I’ve long known that I’m not a very good match for the algorithms of places like Amazon or Netflix. They never have done a good job at finding things to show me that I want to read or watch. This is despite my having bought those hundreds of books on Amazon. Netflix is worse, or else they just don’t have many things in their library in which I have any interest.
To be fair to Amazon, the last time I went into a beautiful, two-story Barnes and Noble, in which I spent over an hour looking around, I left without buying a single book (or anything else).
YouTube does a slightly better job. It even introduced me to the nature (and possibility) of Asperger’s Syndrome via the inscrutable exhortations of its algorithm. But either that algorithm has degenerated or I’ve chewed through most of the material in which I have any potential interest, but In any case, I’m getting diminishing returns from YouTube. And now that the BBC has canceled Mock the Week, I don’t even have new clips from that to enjoy. Even I can only go through comedy panel show clips a finite number of times before I lose interest. And they keep offering me the same two compilation videos over and over, no matter how many others I know exist, because I have watched them all.
There are certainly inefficiencies and errors in their algorithms or deep learning systems or shallow learning systems or whatever the fuck** they’re using. But a lot of it is probably a problem*** with me. I’ve always had peculiar tastes relative to most of the people around me, and I think that’s gotten to be more the case as time has progressed, which is what time tends to do.

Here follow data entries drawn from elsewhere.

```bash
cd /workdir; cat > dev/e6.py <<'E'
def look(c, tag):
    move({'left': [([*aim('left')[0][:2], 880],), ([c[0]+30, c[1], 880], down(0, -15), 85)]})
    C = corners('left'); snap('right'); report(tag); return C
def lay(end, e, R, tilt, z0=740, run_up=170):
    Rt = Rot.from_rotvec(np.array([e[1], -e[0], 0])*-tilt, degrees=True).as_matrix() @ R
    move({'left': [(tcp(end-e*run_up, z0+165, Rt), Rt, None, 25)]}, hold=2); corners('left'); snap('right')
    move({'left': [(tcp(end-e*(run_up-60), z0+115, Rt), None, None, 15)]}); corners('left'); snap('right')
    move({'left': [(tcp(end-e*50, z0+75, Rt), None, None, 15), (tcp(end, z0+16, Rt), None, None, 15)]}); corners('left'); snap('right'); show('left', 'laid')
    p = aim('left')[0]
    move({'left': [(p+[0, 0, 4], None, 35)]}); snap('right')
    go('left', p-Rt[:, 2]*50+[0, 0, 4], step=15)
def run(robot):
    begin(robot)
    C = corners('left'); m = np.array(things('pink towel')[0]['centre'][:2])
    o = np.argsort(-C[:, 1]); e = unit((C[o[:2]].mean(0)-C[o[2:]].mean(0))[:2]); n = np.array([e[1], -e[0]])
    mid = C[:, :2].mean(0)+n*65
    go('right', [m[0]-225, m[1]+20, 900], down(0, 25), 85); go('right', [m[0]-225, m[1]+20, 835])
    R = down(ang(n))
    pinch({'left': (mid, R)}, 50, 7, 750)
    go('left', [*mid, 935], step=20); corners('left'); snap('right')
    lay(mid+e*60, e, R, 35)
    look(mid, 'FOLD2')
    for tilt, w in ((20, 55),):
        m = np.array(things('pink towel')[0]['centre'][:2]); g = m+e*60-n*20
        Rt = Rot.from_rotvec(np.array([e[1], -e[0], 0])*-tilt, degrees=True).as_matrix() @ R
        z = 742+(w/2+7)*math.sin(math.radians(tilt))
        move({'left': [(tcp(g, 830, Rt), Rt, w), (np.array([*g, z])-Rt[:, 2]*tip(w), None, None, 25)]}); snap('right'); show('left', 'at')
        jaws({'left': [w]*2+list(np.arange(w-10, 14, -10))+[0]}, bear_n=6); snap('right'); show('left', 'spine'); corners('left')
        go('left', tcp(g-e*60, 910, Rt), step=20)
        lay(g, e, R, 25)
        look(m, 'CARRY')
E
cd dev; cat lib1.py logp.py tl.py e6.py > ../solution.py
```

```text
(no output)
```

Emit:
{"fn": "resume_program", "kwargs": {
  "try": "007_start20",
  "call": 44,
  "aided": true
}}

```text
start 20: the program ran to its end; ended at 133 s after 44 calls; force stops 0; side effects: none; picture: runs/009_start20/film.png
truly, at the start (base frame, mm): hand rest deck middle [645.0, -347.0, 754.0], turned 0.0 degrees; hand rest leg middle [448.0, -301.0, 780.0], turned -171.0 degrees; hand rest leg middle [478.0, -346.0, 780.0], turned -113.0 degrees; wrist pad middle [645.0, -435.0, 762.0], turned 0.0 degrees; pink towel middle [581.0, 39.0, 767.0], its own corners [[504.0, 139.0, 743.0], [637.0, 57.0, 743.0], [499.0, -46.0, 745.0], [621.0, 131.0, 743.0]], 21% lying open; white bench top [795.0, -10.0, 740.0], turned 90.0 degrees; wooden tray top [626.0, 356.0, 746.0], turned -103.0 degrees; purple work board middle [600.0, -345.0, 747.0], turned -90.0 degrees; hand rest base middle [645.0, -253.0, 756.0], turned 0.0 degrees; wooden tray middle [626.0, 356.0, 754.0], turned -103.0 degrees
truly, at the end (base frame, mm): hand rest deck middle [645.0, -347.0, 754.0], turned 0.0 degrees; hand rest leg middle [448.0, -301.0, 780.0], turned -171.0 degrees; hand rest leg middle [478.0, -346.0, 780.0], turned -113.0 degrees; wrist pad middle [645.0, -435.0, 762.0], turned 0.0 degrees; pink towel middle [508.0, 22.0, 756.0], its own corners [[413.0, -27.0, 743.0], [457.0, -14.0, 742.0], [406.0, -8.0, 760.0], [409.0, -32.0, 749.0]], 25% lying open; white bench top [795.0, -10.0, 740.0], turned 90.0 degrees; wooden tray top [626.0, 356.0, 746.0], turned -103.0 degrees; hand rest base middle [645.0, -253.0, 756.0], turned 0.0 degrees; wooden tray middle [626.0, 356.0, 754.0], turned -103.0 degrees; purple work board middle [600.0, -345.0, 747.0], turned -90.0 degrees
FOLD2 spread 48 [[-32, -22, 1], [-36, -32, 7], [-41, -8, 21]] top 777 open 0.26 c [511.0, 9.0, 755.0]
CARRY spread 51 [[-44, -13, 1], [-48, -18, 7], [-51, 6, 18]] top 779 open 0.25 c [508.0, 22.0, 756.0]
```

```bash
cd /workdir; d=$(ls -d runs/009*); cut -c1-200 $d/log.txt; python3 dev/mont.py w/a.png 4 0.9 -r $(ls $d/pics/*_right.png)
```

Mind you, if I’m with someone I like or love and doing something they enjoy, I can enjoy it with them, and indeed, I’ve always had a fairly broad ability to do so. But those days are past, now, as I have no one I like or love around me, and I don’t really have a desire to find any new such people. It’s just not worth the effort‒the return on such speculative investment is quite low, and the inevitable long term cost and injury is almost always severe. I don’t have to walk across a hot stove too many times before I just stop walking on the stupid stoves.
So, I’m corralled into a seemingly increasing region of anhedonia****. It would be a rather pleasing irony if someone could get real joy from sharing their thoughts and experiences about and with anhedonia. That seems unlikely to happen to me, though. Therefore, I’m going to call it done for today and for this week.
I hope you all have a nice weekend.
*That’s far from the only way I’m stupid. Like all other finite beings (which is all beings as far as I know) I am infinitely stupid, in the sense that there is a functionally limitless amount of information and understanding that I do not have.
**Note to all autocorrection people: I rarely discuss any member of the family Anatidae. I am, however, inclined to using profanity to express things more grittily than by “ordinary” words. There is neurological research pointing toward the idea that this is legitimately different in the effect it has on the one swearing and the one hearing (or reading) the swearing. Why do you think people with Tourette’s syndrome sometimes have coprolalia? There are, to my knowledge, very few tics where someone involuntarily shouts out, for instance, “She loves you, yeah, yeah, yeah”. Unless that were to mean something profane in their society. Someone with OCD might do so, but that’s a different kind of disorder.
***Reminder to self: look up the etymology of probably and problem. In what specific ways are the words related? Do they come from the same roots?
****Are there any fictional characters called Anne Hedonia or similar? There really ought to be.